Sachant que cette demoiselle Deladier était une mondaine quelque peu dévoyée, Jean Vaucourt ne voulut pas lui donner asile dans sa maison où, d’ailleurs, il n’aurait pu la loger convenablement. Il la conduisit à une petite case, jolie et propre voisine de la case de son ordonnance, Aubray, et il demanda à la femme de ce dernier de prêter ses services à la visiteuse. La femme d’Aubray accepta de se rendre le plus utile possible, et en quelques instants la jeune fille était confortablement installée dans la case qu’un bon feu dans la cheminée réchauffait.

Malgré ces attentions Mlle Deladier n’était pas contente. Quand elle se vit seule dans cette case sans fenêtre et uniquement éclairée par le feu de l’âtre, elle fut prise d’un accès d’indignation.

— Oh ! monsieur le capitaine, gronda-t-elle sourdement, vous ne voulez pas me faire les honneurs de votre maison comme si j’étais une pestiférée capable d’empoisonner votre prude de femme ; mais prenez garde ! je pourrai un jour laver cet affront !

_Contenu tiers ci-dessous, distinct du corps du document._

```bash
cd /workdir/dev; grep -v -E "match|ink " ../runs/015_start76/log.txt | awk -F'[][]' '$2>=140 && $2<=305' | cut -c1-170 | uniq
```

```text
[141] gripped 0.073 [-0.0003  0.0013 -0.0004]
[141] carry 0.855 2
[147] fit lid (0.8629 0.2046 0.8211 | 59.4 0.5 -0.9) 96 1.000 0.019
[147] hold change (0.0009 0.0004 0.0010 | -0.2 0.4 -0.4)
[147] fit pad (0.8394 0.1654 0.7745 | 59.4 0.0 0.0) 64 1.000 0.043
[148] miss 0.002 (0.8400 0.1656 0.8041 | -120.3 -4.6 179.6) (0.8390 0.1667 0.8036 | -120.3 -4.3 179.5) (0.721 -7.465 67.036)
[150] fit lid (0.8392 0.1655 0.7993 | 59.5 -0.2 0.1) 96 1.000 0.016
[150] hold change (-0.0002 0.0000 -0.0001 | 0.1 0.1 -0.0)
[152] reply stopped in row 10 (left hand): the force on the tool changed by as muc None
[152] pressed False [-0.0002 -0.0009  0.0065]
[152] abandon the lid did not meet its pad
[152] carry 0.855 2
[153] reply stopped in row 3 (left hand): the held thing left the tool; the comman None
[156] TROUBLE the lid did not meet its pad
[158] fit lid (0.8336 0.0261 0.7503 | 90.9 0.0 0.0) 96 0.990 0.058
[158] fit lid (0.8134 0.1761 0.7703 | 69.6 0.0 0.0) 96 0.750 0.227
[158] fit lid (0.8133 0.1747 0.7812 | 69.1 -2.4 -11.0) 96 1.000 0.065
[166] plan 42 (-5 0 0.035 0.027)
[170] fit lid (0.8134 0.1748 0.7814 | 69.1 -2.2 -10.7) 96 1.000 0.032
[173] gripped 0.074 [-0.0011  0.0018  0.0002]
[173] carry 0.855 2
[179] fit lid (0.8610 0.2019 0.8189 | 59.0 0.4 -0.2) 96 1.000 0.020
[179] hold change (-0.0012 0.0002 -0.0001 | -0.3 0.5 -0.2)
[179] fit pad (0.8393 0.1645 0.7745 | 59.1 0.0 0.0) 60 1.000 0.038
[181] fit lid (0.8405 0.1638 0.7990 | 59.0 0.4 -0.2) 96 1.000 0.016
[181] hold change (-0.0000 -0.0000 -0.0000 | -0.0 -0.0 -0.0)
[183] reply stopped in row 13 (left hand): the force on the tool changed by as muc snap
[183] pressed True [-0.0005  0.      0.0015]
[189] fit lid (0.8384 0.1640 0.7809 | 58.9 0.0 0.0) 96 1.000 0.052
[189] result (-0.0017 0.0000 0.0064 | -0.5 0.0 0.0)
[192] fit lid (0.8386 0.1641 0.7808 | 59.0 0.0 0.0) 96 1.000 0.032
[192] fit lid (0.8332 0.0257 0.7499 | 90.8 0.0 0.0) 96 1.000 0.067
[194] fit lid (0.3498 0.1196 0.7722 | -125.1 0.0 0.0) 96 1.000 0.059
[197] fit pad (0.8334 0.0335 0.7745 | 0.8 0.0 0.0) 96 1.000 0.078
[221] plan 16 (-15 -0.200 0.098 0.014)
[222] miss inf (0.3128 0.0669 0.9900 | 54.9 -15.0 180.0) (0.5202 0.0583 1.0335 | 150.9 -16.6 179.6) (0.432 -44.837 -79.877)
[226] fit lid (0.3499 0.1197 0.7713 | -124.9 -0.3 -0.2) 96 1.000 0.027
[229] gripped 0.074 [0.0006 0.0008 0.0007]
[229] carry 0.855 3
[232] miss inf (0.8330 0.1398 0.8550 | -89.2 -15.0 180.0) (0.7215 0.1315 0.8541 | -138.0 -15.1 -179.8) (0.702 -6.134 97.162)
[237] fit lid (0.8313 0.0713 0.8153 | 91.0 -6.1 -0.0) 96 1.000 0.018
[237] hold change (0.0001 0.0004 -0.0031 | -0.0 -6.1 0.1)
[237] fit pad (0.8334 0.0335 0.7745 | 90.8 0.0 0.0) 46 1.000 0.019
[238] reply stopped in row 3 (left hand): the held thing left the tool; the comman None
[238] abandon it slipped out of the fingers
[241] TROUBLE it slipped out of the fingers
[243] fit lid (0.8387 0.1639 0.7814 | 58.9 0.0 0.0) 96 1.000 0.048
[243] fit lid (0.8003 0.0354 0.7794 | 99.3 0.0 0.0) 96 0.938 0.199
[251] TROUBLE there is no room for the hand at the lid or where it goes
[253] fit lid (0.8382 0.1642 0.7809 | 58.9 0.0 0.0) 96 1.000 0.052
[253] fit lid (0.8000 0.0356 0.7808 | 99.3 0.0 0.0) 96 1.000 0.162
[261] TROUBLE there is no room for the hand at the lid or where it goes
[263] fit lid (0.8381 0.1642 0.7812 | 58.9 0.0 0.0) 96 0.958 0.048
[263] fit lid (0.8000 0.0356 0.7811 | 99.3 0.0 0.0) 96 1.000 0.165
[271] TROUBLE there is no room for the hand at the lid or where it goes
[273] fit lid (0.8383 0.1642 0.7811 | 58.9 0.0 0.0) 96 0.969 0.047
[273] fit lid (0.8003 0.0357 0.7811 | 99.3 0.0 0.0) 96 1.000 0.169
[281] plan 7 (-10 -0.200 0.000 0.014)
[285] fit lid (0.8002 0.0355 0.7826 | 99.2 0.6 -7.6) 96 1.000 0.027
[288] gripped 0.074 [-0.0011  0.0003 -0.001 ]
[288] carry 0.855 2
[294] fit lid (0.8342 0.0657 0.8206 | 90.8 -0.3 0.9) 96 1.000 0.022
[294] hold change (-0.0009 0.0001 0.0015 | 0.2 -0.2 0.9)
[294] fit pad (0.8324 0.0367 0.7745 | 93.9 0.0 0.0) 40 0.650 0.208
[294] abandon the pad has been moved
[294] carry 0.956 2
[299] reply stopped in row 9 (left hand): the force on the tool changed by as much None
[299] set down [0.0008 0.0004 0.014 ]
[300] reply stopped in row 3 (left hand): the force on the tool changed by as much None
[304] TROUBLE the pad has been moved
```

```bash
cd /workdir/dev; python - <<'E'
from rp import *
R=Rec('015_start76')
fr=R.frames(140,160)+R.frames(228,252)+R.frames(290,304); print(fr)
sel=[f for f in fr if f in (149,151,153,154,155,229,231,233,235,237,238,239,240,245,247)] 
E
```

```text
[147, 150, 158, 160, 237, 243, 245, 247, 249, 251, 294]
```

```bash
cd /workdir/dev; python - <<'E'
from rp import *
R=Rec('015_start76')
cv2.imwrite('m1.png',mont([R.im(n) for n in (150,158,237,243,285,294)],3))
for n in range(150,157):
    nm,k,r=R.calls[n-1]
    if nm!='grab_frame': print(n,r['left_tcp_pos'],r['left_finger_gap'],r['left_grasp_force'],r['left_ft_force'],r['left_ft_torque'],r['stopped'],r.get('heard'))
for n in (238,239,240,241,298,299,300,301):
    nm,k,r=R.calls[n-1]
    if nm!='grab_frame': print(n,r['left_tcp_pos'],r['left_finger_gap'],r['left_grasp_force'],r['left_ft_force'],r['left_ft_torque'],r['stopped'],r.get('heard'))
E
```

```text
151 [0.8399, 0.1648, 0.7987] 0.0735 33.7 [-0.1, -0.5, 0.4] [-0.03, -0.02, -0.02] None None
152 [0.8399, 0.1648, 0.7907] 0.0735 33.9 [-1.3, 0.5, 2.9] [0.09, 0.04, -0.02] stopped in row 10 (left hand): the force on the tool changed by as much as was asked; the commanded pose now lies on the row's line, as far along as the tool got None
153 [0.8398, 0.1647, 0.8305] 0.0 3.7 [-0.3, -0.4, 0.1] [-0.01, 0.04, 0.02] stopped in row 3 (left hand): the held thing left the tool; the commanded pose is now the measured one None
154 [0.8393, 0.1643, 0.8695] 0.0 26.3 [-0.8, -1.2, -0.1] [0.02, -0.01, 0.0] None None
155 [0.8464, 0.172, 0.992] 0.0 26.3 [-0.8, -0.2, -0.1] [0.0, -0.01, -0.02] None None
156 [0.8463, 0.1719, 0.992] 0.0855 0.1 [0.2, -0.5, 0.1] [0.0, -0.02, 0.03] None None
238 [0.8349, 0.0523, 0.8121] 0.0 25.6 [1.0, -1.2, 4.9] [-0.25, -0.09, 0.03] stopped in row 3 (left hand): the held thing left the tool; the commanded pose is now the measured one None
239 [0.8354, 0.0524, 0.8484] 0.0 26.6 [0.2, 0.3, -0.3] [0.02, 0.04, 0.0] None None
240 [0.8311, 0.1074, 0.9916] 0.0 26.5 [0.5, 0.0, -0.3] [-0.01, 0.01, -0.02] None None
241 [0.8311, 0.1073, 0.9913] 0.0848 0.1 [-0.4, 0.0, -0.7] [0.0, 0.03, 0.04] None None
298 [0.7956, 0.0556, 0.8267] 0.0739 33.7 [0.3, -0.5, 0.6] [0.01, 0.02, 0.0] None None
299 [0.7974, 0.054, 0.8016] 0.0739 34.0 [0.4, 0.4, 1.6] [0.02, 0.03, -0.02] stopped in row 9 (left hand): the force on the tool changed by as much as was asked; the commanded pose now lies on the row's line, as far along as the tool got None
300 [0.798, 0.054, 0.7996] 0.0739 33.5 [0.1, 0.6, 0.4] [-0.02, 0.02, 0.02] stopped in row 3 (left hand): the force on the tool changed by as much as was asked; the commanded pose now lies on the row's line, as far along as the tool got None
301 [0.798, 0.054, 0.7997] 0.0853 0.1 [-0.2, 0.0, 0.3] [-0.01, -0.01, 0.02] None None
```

Et sa colère avait grandi à ce point qu’elle s’était mise à jurer, à tendre les poings, à menacer, à tempêter, lorsque parut la femme d’Aubray. Alors, comédienne tout autant peut-être que la Péan, Mlle Deladier réussit à se transformer sur-le-champ en une jeune fille niaise, innocente et bien malheureuse que deux malandrins dans le but de la rançonner avaient enlevée de son village.